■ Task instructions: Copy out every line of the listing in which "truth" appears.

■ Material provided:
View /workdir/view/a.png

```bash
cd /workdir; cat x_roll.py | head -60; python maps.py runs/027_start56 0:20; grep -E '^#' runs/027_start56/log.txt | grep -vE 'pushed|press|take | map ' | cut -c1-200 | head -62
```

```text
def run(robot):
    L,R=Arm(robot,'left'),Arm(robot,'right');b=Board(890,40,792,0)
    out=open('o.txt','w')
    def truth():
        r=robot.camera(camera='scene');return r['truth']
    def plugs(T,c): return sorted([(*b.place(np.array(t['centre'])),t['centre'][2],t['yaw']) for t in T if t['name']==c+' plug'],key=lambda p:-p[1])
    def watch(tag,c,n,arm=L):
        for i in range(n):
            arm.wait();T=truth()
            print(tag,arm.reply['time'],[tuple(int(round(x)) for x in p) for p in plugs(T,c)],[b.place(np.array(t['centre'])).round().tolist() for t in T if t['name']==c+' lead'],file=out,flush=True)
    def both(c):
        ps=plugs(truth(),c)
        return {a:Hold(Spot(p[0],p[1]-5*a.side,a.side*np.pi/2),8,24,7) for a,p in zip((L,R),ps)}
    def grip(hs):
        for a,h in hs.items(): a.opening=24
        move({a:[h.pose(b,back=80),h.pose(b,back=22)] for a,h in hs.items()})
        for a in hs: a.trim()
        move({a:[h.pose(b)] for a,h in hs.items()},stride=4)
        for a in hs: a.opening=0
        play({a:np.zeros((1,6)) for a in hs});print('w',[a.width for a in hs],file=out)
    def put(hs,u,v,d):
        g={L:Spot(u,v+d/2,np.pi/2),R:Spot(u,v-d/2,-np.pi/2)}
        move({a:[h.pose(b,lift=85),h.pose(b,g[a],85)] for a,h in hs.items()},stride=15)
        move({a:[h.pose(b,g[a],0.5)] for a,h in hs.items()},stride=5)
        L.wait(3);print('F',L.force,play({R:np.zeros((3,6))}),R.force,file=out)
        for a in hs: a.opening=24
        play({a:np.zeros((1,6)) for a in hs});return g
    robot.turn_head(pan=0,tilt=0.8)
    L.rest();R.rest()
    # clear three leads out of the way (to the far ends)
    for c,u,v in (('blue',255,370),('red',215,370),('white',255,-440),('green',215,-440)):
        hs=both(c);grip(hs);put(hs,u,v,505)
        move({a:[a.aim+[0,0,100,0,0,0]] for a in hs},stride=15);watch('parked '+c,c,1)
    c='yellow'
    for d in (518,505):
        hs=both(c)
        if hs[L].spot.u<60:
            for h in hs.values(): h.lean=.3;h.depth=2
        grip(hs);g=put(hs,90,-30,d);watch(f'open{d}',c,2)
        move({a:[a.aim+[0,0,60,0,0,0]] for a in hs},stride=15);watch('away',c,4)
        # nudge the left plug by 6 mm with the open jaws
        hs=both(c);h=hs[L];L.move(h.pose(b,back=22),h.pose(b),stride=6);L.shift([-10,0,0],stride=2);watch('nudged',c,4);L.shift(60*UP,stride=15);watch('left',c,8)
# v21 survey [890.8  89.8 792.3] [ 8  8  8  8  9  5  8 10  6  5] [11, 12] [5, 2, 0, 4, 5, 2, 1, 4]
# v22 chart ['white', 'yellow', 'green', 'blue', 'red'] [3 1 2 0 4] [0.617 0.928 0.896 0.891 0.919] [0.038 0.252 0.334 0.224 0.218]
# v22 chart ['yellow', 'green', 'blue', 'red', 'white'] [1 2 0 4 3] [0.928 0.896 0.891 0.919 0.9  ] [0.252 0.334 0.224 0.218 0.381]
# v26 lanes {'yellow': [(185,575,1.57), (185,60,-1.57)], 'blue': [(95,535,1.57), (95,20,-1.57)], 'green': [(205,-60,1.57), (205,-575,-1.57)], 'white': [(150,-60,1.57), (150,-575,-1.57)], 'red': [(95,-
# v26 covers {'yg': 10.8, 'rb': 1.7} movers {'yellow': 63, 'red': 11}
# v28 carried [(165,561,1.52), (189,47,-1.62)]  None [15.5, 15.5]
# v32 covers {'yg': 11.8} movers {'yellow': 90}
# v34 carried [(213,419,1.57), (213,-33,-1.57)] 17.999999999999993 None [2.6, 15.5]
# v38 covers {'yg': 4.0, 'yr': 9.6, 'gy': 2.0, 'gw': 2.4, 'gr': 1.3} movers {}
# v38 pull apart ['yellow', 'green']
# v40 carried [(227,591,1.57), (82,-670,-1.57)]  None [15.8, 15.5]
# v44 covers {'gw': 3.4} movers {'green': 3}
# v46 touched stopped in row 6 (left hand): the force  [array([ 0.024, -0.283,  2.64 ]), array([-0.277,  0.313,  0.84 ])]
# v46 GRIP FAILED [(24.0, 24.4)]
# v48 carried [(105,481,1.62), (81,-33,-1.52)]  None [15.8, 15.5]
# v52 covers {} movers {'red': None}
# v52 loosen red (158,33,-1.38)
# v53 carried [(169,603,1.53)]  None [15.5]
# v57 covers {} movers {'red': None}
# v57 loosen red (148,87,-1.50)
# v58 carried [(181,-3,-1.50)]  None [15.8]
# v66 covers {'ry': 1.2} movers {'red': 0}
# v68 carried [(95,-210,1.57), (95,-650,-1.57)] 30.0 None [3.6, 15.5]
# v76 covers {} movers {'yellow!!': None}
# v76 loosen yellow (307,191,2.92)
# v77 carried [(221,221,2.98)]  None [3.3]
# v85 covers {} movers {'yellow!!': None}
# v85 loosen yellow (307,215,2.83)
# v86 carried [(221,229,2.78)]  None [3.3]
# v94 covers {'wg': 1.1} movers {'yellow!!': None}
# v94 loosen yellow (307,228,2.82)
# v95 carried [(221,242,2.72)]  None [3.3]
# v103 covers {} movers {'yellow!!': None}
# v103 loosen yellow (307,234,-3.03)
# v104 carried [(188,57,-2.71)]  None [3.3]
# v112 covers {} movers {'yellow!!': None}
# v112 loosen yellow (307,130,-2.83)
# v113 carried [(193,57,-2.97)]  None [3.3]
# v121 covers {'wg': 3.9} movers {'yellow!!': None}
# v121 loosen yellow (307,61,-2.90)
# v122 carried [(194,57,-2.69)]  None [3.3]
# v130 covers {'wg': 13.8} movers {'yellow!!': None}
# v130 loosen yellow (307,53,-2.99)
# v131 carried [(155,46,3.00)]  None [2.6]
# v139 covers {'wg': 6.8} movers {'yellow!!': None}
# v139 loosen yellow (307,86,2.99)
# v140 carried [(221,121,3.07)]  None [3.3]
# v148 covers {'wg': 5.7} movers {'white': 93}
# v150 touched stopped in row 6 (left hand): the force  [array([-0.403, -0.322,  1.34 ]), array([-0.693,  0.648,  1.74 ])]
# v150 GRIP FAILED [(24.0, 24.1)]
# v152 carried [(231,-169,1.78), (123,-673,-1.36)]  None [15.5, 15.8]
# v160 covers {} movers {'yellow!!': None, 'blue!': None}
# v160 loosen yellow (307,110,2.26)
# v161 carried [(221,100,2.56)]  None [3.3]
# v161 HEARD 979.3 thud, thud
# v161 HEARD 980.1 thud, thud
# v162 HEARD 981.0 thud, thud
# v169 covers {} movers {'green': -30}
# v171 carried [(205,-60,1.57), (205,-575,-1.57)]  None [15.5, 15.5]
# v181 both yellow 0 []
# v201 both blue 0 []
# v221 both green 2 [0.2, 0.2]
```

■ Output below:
    def truth():
        r=robot.camera(camera='scene');return r['truth']
            arm.wait();T=truth()
        ps=plugs(truth(),c)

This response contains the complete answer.